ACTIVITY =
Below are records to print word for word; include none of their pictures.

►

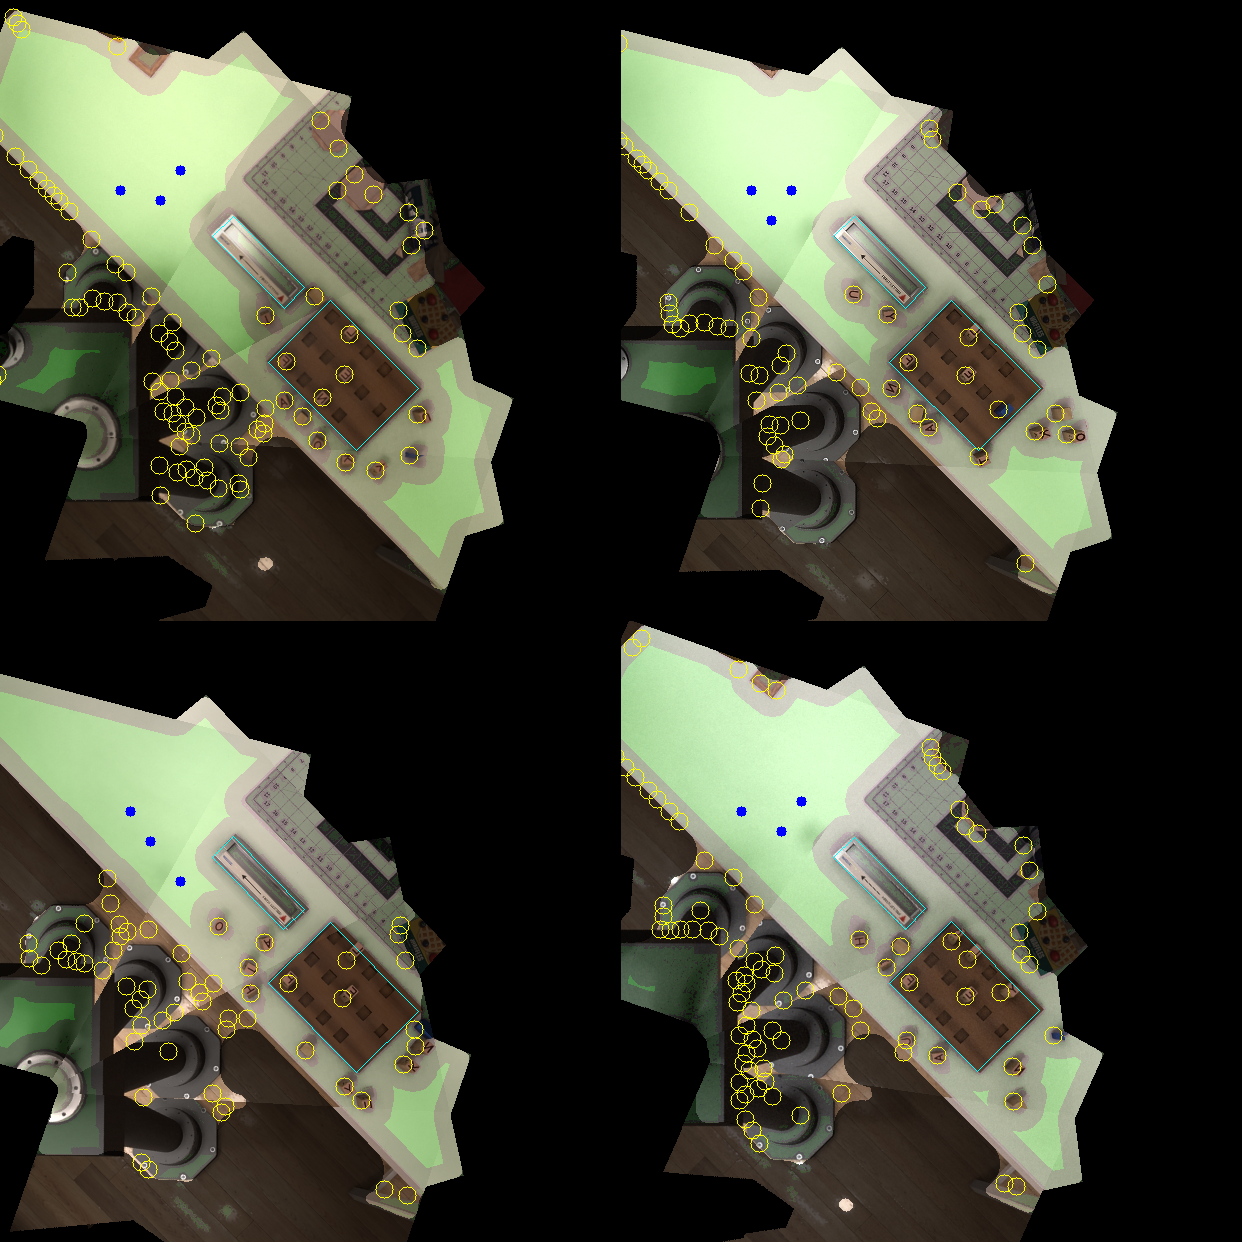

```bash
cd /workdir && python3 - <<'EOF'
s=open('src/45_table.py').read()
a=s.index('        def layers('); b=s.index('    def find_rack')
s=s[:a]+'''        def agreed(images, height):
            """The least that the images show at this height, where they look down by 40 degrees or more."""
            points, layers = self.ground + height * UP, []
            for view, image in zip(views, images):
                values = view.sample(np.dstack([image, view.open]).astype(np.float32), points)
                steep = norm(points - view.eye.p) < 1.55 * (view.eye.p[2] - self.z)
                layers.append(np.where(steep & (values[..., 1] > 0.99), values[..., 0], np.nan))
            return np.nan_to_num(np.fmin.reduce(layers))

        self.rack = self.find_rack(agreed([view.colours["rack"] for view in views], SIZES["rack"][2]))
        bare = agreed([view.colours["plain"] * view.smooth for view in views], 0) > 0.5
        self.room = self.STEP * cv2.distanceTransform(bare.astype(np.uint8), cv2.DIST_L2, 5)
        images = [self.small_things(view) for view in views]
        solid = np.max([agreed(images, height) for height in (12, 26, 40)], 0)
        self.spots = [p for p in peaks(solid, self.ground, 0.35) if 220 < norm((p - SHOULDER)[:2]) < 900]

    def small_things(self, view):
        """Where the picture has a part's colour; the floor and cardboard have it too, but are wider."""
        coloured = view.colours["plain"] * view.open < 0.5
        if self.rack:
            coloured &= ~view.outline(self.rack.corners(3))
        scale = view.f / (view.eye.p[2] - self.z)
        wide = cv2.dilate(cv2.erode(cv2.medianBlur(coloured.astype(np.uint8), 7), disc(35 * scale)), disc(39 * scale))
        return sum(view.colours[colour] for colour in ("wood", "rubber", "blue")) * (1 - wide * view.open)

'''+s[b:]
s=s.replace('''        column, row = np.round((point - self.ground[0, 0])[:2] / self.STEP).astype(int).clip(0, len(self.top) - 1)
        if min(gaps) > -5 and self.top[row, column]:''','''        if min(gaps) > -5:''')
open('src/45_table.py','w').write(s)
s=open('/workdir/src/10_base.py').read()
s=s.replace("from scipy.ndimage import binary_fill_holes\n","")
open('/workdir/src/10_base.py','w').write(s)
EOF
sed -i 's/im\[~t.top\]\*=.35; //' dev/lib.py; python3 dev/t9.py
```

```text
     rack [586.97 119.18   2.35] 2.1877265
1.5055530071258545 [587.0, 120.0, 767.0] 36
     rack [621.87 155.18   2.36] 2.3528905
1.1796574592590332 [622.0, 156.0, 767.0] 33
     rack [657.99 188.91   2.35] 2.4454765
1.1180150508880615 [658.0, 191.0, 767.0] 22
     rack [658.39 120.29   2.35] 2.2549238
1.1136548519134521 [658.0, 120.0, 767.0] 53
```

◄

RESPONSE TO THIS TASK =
```bash
cd /workdir && python3 - <<'EOF'
s=open('src/45_table.py').read()
a=s.index('        def layers('); b=s.index('    def find_rack')
s=s[:a]+'''        def agreed(images, height):
            """The least that the images show at this height, where they look down by 40 degrees or more."""
            points, layers = self.ground + height * UP, []
            for view, image in zip(views, images):
                values = view.sample(np.dstack([image, view.open]).astype(np.float32), points)
                steep = norm(points - view.eye.p) < 1.55 * (view.eye.p[2] - self.z)
                layers.append(np.where(steep & (values[..., 1] > 0.99), values[..., 0], np.nan))
            return np.nan_to_num(np.fmin.reduce(layers))

        self.rack = self.find_rack(agreed([view.colours["rack"] for view in views], SIZES["rack"][2]))
        bare = agreed([view.colours["plain"] * view.smooth for view in views], 0) > 0.5
        self.room = self.STEP * cv2.distanceTransform(bare.astype(np.uint8), cv2.DIST_L2, 5)
        images = [self.small_things(view) for view in views]
        solid = np.max([agreed(images, height) for height in (12, 26, 40)], 0)
        self.spots = [p for p in peaks(solid, self.ground, 0.35) if 220 < norm((p - SHOULDER)[:2]) < 900]

    def small_things(self, view):
        """Where the picture has a part's colour; the floor and cardboard have it too, but are wider."""
        coloured = view.colours["plain"] * view.open < 0.5
        if self.rack:
            coloured &= ~view.outline(self.rack.corners(3))
        scale = view.f / (view.eye.p[2] - self.z)
        wide = cv2.dilate(cv2.erode(cv2.medianBlur(coloured.astype(np.uint8), 7), disc(35 * scale)), disc(39 * scale))
        return sum(view.colours[colour] for colour in ("wood", "rubber", "blue")) * (1 - wide * view.open)

'''+s[b:]
s=s.replace('''        column, row = np.round((point - self.ground[0, 0])[:2] / self.STEP).astype(int).clip(0, len(self.top) - 1)
        if min(gaps) > -5 and self.top[row, column]:''','''        if min(gaps) > -5:''')
open('src/45_table.py','w').write(s)
s=open('/workdir/src/10_base.py').read()
s=s.replace("from scipy.ndimage import binary_fill_holes\n","")
open('/workdir/src/10_base.py','w').write(s)
EOF
sed -i 's/im\[~t.top\]\*=.35; //' dev/lib.py; python3 dev/t9.py
```

```text
     rack [586.97 119.18   2.35] 2.1877265
1.5055530071258545 [587.0, 120.0, 767.0] 36
     rack [621.87 155.18   2.36] 2.3528905
1.1796574592590332 [622.0, 156.0, 767.0] 33
     rack [657.99 188.91   2.35] 2.4454765
1.1180150508880615 [658.0, 191.0, 767.0] 22
     rack [658.39 120.29   2.35] 2.2549238
1.1136548519134521 [658.0, 120.0, 767.0] 53
```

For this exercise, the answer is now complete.